The myth is that most Dutch people actively resisted the Nazis. However, the truth is that resistance came from the working class, with those in power collaborating instead.

After the initial Nazi occupation, the civilian government of the Netherlands actually ordered its bureaucrats and administrators to stay in place to assist Germany with its occupation. Unlike France or Belgium, the pre-war Dutch bureaucratic state mainly stayed in place during Nazi occupation. The Dutch police coordinated with Nazi authorities to round up the Jewish community, and the Dutch National Railway Company played an active role in deporting Jews to death camps. 

The scope of Nazi collaboration in wartime Netherlands was expansive. The Dutch National Socialist Movement, about 100,000 members strong at the time, played an active role in enforcing Nazi social norms and crushing resistance. The “Germanic SS” units in the Netherlands found recruitment of agents seamless. At their height, the “Nederlandsche SS” had over 6,000 fanatical members. 

As part of the Nazi’s final solution, the occupation government employed as many as 80 bounty hunters who roamed the Netherlands countryside searching for Jews. Those 80 “Jew hunters” arrested and delivered over 8,000 Jews to Nazi authorities, all of whom were delivered to death camps. 

In 2025, the Dutch government will actually release a list of over 300,000 individuals who collaborated with the Nazi occupation government during World War II. Since the end of the war, a Dutch law has kept the public from accessing these records to protect the families of Nazi collaborators.

Beyond civilian government and military cooperation, the Dutch industrial sector welcomed Nazi occupation with open arms. Dutch textile magnate C&A stole Jewish property and used Jewish slave labor during the Holocaust. Oil magnate Royal Dutch Shell, or “Shell,” was run by Nazis as early as 1929, and was openly supportive of a Nazi client regime in the Netherlands. The German government trusted Shell so much that the Germans allowed Shell’s ownership to stay in Dutch hands, which was rare for Nazi-occupied countries. 

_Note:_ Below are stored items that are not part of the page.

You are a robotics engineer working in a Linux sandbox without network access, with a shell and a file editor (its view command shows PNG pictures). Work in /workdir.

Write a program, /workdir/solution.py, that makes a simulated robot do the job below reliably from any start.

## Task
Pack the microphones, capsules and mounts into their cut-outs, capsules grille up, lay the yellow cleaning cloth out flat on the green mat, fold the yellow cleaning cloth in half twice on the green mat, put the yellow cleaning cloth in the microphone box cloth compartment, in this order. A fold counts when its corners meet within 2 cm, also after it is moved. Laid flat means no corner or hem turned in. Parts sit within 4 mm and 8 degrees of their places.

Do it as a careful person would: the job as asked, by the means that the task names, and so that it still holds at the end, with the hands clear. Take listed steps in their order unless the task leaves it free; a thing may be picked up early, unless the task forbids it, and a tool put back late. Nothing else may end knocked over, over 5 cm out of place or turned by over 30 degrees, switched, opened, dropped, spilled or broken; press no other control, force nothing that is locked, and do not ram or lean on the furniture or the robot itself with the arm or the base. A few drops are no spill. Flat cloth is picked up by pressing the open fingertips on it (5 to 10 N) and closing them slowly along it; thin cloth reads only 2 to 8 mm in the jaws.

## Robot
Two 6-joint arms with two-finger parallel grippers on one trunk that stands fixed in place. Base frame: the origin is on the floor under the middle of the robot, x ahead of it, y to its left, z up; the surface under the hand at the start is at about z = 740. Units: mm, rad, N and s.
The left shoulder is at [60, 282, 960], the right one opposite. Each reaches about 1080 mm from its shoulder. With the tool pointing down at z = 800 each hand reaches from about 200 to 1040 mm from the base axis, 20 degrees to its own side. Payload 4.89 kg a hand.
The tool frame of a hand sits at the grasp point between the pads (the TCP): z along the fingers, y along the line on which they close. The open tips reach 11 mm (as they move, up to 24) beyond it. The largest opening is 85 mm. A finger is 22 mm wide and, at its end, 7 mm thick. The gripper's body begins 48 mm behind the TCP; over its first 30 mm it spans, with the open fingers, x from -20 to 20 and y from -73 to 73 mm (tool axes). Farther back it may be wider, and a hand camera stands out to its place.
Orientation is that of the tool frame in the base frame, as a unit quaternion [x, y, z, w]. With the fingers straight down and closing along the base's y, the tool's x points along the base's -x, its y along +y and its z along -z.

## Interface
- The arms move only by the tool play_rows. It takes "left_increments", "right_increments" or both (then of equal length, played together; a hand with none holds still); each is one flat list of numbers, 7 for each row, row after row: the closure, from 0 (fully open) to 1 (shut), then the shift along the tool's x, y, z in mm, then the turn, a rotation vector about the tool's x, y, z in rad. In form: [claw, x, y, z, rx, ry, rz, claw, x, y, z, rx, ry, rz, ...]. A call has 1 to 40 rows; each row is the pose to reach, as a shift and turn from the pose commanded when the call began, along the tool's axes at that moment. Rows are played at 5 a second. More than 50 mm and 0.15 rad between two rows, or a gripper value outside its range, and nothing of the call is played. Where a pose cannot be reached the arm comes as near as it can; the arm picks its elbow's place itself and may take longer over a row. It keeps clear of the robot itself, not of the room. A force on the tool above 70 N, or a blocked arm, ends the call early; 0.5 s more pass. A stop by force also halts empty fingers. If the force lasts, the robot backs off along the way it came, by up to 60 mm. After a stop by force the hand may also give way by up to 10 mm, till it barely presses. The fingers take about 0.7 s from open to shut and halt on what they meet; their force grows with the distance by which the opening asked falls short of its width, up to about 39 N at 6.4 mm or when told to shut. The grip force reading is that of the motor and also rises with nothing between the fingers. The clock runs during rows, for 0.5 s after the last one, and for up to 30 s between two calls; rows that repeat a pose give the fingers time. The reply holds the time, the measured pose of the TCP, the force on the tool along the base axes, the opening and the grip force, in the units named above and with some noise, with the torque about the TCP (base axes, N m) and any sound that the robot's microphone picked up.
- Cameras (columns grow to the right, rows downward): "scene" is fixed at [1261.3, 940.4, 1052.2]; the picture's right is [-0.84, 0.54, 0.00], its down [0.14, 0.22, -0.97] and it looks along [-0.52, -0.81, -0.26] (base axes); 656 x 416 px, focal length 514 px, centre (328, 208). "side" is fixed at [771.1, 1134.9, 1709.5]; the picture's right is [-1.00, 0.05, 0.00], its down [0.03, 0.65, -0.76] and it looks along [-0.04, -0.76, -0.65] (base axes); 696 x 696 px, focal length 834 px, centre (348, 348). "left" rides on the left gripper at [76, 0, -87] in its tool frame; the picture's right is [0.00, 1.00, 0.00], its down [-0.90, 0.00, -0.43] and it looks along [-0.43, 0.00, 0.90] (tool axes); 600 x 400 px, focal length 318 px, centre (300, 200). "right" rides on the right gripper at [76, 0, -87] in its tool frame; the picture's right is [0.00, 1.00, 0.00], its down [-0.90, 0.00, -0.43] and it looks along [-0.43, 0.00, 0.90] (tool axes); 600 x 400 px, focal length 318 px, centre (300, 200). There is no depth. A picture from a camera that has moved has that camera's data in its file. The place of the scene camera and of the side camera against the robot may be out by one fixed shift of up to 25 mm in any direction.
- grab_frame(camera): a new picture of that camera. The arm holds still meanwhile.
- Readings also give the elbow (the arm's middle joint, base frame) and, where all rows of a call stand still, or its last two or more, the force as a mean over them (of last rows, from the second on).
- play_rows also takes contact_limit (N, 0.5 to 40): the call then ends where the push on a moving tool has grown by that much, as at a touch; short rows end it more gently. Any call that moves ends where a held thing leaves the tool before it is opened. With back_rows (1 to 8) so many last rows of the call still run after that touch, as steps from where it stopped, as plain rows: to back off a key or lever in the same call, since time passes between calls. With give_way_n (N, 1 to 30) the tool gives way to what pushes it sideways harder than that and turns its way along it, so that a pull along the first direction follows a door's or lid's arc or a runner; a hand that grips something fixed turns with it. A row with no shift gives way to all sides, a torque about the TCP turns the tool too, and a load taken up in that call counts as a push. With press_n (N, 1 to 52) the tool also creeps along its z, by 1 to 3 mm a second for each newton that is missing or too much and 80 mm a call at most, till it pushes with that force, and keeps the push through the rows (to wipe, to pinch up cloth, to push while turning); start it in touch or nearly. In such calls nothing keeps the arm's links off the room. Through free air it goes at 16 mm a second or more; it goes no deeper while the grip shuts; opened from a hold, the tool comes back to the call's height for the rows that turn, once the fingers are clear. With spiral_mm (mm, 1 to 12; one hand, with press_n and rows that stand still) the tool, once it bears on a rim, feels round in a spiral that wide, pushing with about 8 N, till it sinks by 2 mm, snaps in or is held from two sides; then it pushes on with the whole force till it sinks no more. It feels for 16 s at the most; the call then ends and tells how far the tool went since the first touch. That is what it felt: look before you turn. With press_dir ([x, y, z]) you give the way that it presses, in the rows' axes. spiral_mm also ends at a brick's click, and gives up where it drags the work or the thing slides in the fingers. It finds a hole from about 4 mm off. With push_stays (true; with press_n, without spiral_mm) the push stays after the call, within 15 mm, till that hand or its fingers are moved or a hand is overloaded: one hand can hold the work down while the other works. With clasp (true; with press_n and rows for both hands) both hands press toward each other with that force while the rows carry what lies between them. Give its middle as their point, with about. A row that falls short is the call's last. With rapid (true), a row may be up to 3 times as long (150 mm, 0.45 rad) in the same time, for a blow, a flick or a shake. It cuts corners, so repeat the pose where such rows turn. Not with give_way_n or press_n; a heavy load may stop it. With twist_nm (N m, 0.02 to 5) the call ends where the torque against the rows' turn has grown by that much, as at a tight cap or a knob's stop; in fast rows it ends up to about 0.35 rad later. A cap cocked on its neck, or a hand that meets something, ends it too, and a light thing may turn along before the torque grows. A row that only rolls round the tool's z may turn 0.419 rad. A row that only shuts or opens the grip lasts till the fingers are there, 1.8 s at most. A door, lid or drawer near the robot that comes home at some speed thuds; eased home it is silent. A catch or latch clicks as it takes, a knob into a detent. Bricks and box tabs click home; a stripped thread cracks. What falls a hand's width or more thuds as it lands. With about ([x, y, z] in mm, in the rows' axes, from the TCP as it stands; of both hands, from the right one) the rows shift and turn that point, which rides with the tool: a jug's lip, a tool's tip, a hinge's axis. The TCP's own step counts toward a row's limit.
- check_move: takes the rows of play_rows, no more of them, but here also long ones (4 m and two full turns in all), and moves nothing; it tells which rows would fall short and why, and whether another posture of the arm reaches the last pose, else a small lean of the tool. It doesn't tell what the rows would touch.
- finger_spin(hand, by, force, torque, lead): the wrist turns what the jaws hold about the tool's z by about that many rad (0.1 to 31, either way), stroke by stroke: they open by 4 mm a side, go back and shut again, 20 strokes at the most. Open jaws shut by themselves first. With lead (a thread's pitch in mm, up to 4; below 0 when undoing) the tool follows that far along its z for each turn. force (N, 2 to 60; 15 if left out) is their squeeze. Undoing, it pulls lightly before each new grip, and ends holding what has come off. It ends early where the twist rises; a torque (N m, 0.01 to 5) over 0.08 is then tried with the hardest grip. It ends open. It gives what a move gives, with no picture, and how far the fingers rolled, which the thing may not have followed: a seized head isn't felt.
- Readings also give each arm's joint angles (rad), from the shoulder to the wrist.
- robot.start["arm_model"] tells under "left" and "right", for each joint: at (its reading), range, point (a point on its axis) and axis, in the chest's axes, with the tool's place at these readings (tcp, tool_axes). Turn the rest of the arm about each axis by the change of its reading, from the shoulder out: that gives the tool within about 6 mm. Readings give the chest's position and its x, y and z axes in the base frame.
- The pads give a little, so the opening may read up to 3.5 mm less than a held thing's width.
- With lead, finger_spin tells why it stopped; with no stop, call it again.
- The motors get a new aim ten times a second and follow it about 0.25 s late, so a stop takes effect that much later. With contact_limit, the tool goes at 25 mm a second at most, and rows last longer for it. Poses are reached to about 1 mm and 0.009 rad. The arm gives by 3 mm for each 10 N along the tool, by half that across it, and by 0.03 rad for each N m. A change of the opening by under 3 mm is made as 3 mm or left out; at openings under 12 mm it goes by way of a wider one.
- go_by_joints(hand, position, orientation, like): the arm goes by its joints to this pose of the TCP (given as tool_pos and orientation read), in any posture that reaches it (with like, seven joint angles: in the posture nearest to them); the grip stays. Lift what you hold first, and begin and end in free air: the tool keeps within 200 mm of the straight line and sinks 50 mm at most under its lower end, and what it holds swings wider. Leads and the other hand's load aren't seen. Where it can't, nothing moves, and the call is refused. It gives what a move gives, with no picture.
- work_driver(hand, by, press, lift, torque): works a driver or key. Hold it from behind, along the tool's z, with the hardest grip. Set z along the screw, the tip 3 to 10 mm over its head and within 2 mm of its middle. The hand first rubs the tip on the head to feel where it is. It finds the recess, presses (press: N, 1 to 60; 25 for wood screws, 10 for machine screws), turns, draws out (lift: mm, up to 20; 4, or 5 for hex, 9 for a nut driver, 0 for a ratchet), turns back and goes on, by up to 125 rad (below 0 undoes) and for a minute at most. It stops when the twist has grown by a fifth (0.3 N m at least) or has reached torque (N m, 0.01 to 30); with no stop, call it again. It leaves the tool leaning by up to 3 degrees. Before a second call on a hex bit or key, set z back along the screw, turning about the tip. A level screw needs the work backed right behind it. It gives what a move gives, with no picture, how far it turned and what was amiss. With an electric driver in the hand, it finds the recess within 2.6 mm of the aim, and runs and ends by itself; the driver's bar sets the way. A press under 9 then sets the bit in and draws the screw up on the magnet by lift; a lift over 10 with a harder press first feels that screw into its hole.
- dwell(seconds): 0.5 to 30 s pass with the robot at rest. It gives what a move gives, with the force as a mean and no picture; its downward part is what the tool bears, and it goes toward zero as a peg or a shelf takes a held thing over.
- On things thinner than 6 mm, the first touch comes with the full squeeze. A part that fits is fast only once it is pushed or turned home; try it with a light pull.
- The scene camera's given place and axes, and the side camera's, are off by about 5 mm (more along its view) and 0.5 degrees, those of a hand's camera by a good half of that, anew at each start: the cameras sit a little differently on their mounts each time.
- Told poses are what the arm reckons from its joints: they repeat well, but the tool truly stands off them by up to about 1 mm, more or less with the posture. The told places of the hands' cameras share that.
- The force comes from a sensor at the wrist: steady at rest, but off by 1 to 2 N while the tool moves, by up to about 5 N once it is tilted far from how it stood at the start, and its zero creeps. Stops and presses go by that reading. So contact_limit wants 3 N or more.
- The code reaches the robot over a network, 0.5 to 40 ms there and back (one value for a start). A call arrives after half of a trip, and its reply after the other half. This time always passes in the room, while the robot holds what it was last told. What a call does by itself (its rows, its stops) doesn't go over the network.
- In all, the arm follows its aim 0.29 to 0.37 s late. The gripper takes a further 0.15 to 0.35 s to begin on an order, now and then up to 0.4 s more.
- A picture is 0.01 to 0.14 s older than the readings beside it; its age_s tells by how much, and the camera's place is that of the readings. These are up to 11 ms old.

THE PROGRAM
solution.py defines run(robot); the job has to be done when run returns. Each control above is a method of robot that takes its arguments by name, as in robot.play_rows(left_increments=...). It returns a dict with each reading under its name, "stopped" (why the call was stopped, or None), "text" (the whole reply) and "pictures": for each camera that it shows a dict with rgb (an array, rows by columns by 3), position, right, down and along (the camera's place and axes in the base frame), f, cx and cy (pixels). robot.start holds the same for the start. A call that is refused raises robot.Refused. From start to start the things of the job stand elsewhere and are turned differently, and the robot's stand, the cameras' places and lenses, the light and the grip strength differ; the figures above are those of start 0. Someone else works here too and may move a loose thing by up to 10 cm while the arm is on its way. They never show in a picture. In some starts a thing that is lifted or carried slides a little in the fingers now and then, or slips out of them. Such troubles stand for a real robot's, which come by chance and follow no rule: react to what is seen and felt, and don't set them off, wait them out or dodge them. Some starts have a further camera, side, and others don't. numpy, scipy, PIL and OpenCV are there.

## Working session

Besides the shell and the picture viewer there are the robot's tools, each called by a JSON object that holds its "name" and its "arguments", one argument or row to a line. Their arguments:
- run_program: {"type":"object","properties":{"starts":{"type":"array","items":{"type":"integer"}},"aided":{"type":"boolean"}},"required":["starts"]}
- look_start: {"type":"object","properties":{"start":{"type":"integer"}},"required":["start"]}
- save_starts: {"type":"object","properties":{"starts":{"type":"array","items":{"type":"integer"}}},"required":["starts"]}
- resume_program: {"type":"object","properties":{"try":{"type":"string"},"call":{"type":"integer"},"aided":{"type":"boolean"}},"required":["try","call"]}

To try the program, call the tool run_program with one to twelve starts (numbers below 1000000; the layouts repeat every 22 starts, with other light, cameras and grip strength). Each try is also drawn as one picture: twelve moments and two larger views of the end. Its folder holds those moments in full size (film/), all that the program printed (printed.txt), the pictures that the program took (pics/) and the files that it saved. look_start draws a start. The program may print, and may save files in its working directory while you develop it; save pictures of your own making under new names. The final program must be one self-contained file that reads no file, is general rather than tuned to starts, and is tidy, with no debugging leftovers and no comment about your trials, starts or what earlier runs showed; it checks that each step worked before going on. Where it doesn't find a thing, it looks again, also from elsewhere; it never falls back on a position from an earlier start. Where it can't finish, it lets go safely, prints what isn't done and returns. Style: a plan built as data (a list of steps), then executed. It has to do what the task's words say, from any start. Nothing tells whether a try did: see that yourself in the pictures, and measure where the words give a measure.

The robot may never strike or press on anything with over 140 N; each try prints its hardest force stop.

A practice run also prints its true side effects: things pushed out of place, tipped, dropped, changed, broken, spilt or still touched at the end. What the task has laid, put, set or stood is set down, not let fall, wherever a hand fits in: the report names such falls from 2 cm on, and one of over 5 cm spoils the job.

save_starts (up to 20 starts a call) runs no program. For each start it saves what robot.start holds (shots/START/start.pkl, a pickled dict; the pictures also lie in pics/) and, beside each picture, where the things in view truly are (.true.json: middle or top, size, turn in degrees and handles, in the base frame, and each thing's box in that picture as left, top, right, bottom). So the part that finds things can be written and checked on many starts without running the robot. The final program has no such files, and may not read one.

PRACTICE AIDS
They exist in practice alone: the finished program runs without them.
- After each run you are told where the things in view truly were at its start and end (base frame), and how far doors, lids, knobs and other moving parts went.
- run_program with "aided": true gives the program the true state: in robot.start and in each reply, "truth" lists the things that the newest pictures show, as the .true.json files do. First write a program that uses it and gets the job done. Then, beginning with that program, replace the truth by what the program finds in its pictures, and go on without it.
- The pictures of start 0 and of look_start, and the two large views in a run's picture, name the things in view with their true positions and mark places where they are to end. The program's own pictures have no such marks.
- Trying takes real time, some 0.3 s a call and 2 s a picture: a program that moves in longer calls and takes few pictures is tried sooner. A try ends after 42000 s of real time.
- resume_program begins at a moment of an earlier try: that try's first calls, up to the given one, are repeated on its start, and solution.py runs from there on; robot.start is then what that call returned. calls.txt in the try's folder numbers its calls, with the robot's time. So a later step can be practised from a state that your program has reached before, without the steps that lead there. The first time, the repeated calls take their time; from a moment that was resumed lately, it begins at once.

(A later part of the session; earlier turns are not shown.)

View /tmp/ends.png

The depth and strength of this collaboration led to the extermination of 75% of the Netherlands’ Jewish community. In a way, the Dutch government, corporations, and media mouthpieces have been consistent in their support for fascism. The same way those institutions came to the aid of Nazi occupiers in the 1940s, the current U.S.-backed fascist project of “Israel” has found a friend in the Netherlands’ ruling class and its state apparatus.

The Dutch response alleging antisemitism is not a genuine defense of Jewish people, just another chapter in the long history of Dutch collaboration with fascism. 

Lev Koufax is an anti-Zionist Jewish activist.